Will eternal Bharata fully awaken and displace the Nehruvian idea of India and its apologetic image of the country and its culture? This certainly can be the case, but requires the ascendancy of new intellectual class to make it into a reality. Such a new dharmic intellectual voice is arising, but needs strength and support to reach the echelons of power at media and academic levels that have long excluded its participation.

The following important factors deserve proper consideration for India to arise again.

India needs a new presentation of its history that honours India as one of the main civilisational centres of the world since the dawn of history, not merely a footnote to western civilisation. This includes the role of India’s culture, sciences, and yogic spirituality in influencing the world, as far as China, Japan, Korea, Indonesia, and Indochina to the east, extending west to Central Asia, Iran and Europe.

There must be a new emphasis on the historical continuity of India culturally and politically. Though India did come under foreign rule, its people bravely resisted the massive efforts to replace India’s culture with cultures from the outside that refused to recognise its value. Many great gurus and yogic movements supported India’s dharmic culture through the perilous periods of foreign rule, challenging it at spiritual and intellectual levels. Many native kingdoms opposed foreign rule and maintained their own institutions.

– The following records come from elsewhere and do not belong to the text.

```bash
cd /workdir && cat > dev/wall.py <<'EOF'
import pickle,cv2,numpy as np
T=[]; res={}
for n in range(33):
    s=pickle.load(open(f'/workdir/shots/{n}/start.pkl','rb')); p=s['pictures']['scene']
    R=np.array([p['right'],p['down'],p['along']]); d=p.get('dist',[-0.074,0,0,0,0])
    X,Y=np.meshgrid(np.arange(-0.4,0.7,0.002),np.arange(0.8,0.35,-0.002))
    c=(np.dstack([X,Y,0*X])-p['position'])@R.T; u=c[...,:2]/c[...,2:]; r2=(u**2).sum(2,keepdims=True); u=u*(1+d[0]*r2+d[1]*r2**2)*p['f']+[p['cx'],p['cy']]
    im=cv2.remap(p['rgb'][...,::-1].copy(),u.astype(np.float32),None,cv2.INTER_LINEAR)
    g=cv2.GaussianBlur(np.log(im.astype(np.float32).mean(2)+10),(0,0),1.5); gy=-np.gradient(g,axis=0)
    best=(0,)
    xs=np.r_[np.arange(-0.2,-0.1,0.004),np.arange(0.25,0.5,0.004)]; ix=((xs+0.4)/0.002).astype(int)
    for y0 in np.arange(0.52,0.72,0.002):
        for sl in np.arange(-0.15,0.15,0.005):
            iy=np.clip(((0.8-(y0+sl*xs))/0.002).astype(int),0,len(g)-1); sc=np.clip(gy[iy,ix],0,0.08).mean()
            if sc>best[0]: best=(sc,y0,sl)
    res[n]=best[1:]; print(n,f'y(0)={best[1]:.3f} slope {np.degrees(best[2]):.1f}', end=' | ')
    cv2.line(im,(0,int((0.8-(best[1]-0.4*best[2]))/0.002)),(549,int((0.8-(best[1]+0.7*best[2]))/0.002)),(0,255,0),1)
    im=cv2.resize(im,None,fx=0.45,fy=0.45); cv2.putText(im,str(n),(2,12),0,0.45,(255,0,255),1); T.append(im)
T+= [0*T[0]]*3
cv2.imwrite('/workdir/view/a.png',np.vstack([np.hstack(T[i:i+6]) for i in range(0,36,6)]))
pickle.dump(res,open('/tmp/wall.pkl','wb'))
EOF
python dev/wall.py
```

This examination of the past requires a new evaluation of India’s Independence Movement in light of the inspiration it derived from India’s older traditions, including the Vedas, Bhagavad Gita, Yoga and Vedanta, emphasising such towering figures as Swami Vivekananda, Swami Rama Tirtha, Bankim Chandra Chatterjee, Lokmanya Tilak, Sister Nivedita, and Sri Aurobindo.

Yet linking to the past only has value in projecting a more glorious future. For this an important component is promoting India’s traditional knowledge systems in the country and globally, including Yoga, Ayurveda, Vedanta, Sanskrit, and all dharmic traditions, along with their connections with modern science, medicine, psychology and philosophy. India’s vast art and culture should also be developed, sharing its extraordinary heritage of music, dance, temples and festivals with a new global audience.

Such a resurgent India requires a new diplomatic image of India as its own civilisational centre, notably its role in the Indo-Pacific region — not just reacting to political currents from the outside, but developing both India’s soft power and hard power.

Narendra Modi has helped set the forces in motion for such a new birth of India at a civilisational level to complement its new strength at economic and diplomatic levels. Will that vision continue to prosper or will the old dynastic and Marxist shadows continue to cloud the future? This is the choice for India to make in 2019.